What prompts me to write about today’s Dear Abby is, that as I read the letter, it seemed pretty obvious to me why “Amber” got offended by the guy’s chastisement for not saying “thank you”. He clearly was hoping for sex after their date. After all, on their previous two dates, Amber had allowed him to get to “first and second base” (is this guy still in the 70s?). It probably seemed to be a given that Amber would let him get to “third base” on their third date. When she demurred, he thought she owed him gratitude for taking her out to eat. While it would have been good manners for Amber to say “thank you”, there are any number of reasons why it slipped her mind. For him to basically insinuate that Amber is rude for A, not fucking him, and B, not saying “thanks for dinner”, I get the sense that this guy has a very transactional view on relationships. I do something for you. You do something for me. If you disagree, we’re done.

But now he admits that he likes Amber, even though she didn’t want to put out and didn’t say “thank you” for dinner. And he wants to know if he should wish her a “Happy Birthday” via text. Abby wisely told him not to contact her unless he understands why Amber got offended by his chastisement and is willing to acknowledge it. My guess is that he won’t want to do that.

Any man who sends a woman a bill for not agreeing to more dates or, any man who is rude enough to criticize a woman’s manners after he buys her dinner and she doesn’t put out, is likely a major asshole. It’s also likely that Amber and Amanda behaved as they did because these guys offered major clues during their dates that they’re assholes who strongly believe that paying for dinner means they get access to the woman’s company and, eventually, her body.

A $40 dinner is not a fair exchange for a woman’s health or well-being. Sex is a big step for a lot of women. Bill and I did not have sex with each other until two weeks after our wedding. Now… it’s not that I was against having sex before marriage. I would have had sex with Bill if he had wanted to have sex with me. But it turns out we are compatible when it comes to that. When we first met, Bill was a Mormon, and Mormons don’t officially agree with premarital sex. Granted, he quit practicing Mormonism while we were dating, but I was a virgin and he had only been with his ex wife. And we both wanted to wait for marriage. Then, on my wedding day, I had the same problem Ginny from Sixteen Candles had…

Yep. I got my monthly bill on my wedding day. It also rained. Isn’t it ironic?

Fortunately, I didn’t take a muscle relaxant or tranquilizer before I walked down the aisle. In fact, Aunt Flow even had the decency to wait until after the reception. I don’t regret waiting, and I’m grateful that Bill was willing to wait. He was concerned about my comfort and didn’t see our relationship as transactional. He has never acted like he has the right to free access to my body. Eighteen years later, we’re still in love. We probably would be in love anyway, even if we’d had sex before marriage. But I can honestly say Bill is the best lover I’ve ever had. I never had to experience worrying about pregnancy or STIs. I don’t have any bad memories of sex with some jerk who used me, or had the idea that after a certain number of dates, I needed to either fuck him or end the relationship. Waiting until marriage was the right decision for me. Bill loves me for who I am, and not just how I can make him feel when his dick is inside of me.
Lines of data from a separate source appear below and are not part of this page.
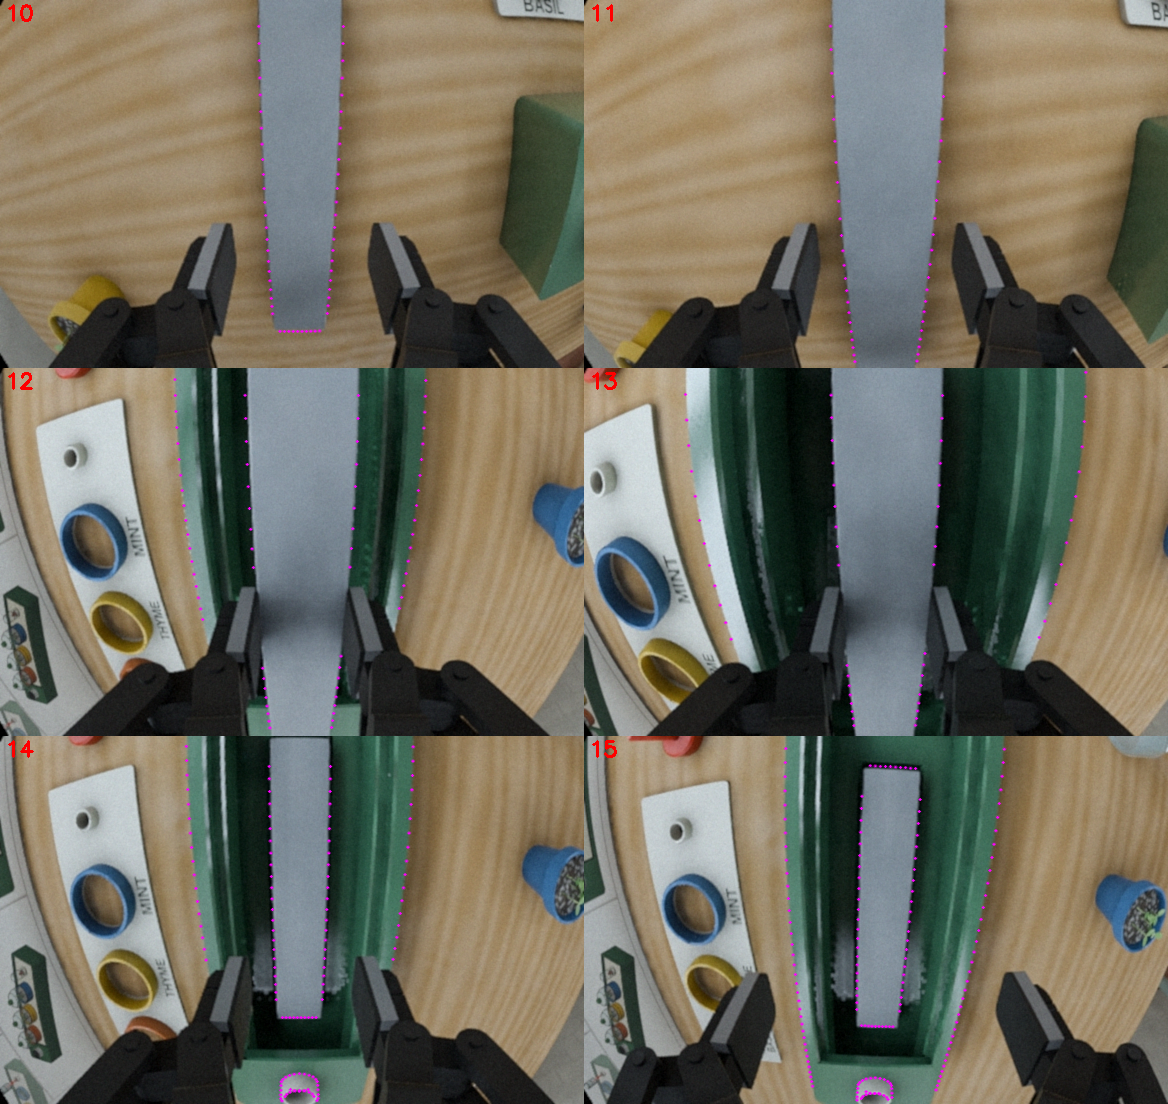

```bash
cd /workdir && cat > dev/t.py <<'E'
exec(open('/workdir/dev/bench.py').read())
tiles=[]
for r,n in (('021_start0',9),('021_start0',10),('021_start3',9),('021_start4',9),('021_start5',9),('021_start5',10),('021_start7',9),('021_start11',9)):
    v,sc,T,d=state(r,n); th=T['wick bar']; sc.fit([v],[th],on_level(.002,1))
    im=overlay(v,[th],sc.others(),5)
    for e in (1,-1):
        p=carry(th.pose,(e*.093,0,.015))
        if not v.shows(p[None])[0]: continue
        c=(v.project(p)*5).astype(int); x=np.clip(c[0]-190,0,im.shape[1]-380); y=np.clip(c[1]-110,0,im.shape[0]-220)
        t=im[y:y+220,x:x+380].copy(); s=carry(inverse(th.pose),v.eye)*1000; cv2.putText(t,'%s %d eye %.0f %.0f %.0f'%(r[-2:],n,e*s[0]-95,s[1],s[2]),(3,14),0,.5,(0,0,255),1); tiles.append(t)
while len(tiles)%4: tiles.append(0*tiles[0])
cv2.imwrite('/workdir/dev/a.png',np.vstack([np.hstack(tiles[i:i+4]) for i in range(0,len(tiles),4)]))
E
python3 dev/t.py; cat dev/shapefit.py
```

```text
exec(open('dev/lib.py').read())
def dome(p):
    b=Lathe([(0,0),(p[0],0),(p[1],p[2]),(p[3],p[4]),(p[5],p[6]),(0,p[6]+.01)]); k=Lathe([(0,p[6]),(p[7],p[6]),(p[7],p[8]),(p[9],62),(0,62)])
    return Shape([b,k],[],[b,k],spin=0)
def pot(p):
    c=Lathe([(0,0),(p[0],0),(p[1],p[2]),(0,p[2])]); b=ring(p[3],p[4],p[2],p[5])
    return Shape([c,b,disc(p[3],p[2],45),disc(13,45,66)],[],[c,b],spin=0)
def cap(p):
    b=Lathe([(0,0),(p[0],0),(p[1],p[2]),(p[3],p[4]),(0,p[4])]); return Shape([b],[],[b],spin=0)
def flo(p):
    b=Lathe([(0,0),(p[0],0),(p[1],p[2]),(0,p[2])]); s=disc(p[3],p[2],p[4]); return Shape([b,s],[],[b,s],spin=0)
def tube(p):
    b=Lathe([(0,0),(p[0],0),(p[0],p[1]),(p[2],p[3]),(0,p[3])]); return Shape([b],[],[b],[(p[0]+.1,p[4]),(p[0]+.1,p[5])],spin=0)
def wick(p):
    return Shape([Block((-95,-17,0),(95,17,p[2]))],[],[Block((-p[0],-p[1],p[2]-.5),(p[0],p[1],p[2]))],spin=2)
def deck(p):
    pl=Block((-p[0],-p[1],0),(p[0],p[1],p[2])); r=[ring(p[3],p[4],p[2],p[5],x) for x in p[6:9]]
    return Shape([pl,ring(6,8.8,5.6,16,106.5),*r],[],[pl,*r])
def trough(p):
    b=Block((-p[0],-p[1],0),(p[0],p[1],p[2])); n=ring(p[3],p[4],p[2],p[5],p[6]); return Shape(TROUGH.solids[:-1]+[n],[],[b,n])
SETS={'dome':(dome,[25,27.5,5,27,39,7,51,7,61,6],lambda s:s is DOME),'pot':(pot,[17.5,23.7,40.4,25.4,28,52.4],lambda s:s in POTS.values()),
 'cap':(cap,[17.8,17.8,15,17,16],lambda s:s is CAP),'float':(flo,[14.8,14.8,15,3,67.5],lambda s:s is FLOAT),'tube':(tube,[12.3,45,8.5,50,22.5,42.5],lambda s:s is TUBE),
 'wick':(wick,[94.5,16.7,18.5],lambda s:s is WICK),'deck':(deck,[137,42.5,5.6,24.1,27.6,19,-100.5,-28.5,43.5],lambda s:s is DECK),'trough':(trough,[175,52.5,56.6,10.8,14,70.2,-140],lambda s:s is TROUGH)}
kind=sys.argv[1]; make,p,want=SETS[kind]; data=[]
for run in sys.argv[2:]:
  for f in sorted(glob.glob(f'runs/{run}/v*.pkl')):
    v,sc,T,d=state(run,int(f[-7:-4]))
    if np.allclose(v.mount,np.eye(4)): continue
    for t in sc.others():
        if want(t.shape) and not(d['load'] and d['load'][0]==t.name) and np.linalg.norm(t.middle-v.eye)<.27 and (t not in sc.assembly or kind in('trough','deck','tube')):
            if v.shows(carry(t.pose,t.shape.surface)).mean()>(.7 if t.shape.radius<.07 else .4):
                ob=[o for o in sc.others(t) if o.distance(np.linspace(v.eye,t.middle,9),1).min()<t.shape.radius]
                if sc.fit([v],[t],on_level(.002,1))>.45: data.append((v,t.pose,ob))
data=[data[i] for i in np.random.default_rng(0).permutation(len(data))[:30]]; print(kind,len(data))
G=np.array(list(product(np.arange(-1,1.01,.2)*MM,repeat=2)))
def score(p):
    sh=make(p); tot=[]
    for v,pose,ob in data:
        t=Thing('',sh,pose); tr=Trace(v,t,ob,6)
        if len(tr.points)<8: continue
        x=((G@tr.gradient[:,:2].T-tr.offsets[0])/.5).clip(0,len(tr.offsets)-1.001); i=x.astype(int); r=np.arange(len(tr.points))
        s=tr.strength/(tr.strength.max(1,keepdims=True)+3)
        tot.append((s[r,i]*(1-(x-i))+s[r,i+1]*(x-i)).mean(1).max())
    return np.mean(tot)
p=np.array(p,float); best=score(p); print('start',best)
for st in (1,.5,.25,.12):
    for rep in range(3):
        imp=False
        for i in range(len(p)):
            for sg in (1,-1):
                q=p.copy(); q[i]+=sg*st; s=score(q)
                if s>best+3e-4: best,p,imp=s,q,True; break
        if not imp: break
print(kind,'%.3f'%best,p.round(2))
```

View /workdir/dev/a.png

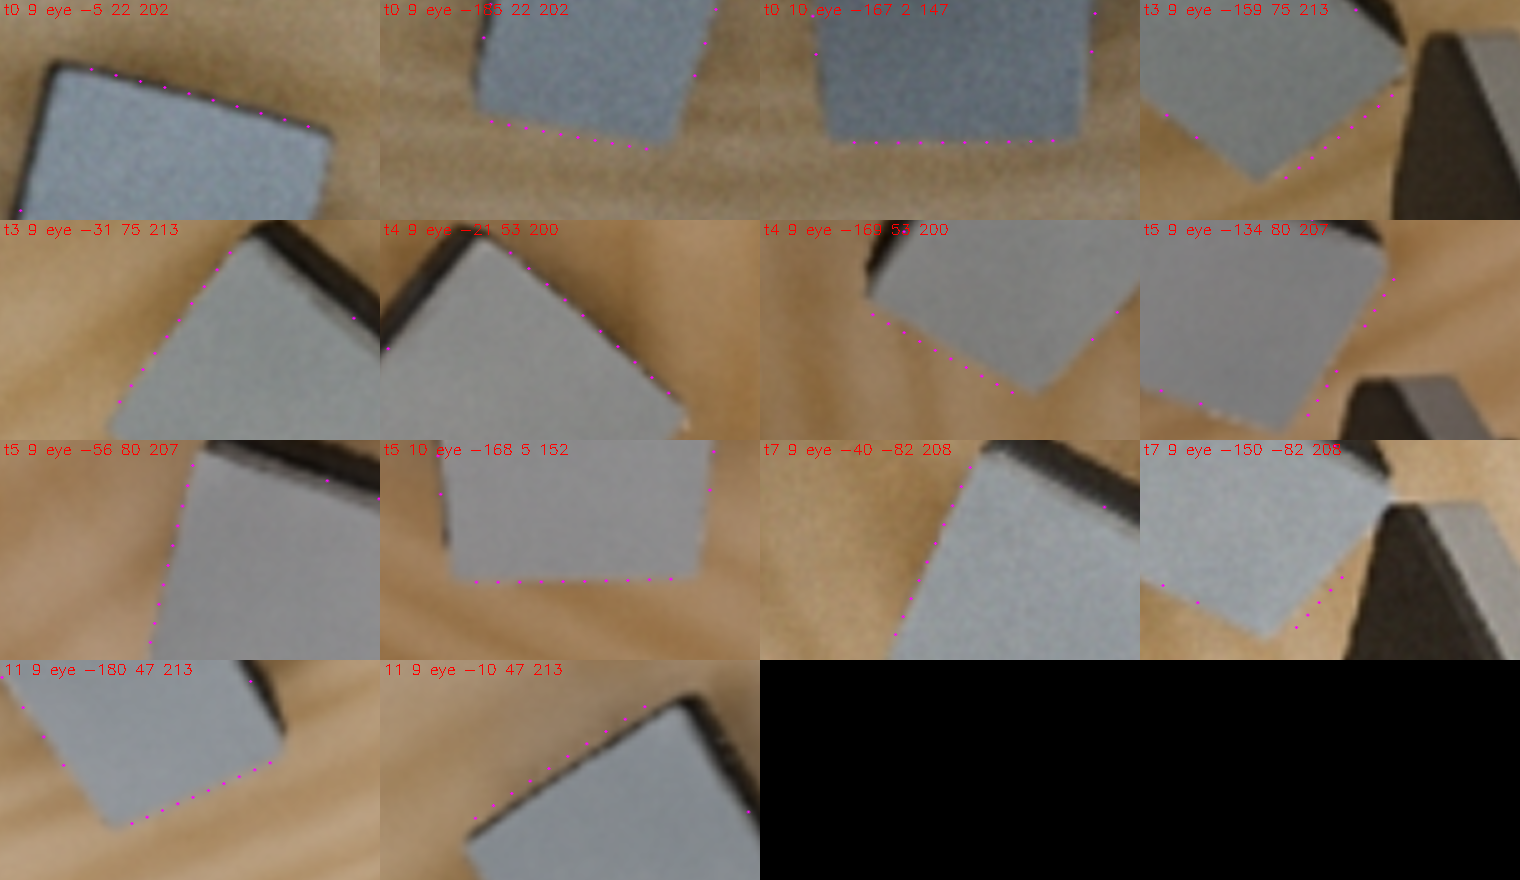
In any case, I don’t think either Amanda or Amber have anything to be ashamed about. Granted, it’s rude to ghost someone, as Amanda did, but if she was really a gold digging hussy, she would have kept stringing the guy along. He should have been glad she only cost him $40, if he’s that concerned about money.

And Amber might have been shocked that “BRAND-NEW” had requested sex and put her in the position of saying no thank you. I can tell you that I would have been pretty upset if I was on a third date with someone and they expected sex that early. Some women are fine with having sex that early in a relationship, but a lot of us aren’t. It sounds like the guy was rather forward in his request. When he later “nicely” reminded Amber that she hadn’t thanked him for dinner, he was sending a big clue as to what kind of a man he is. And when she got irritated with him for calling her out, then he decided not to call her again, he sent another clue. For all he knows, Amber has a history of sexual abuse or another issue that makes her less sexually adventurous. I’ll bet by the third date, they hadn’t ever talked about that. Which, to me, is the more amazing thing, especially for those of us who grew up in the era of HIV/AIDS. I would certainly want to know my partner’s basic history before I opened myself up to him sexually.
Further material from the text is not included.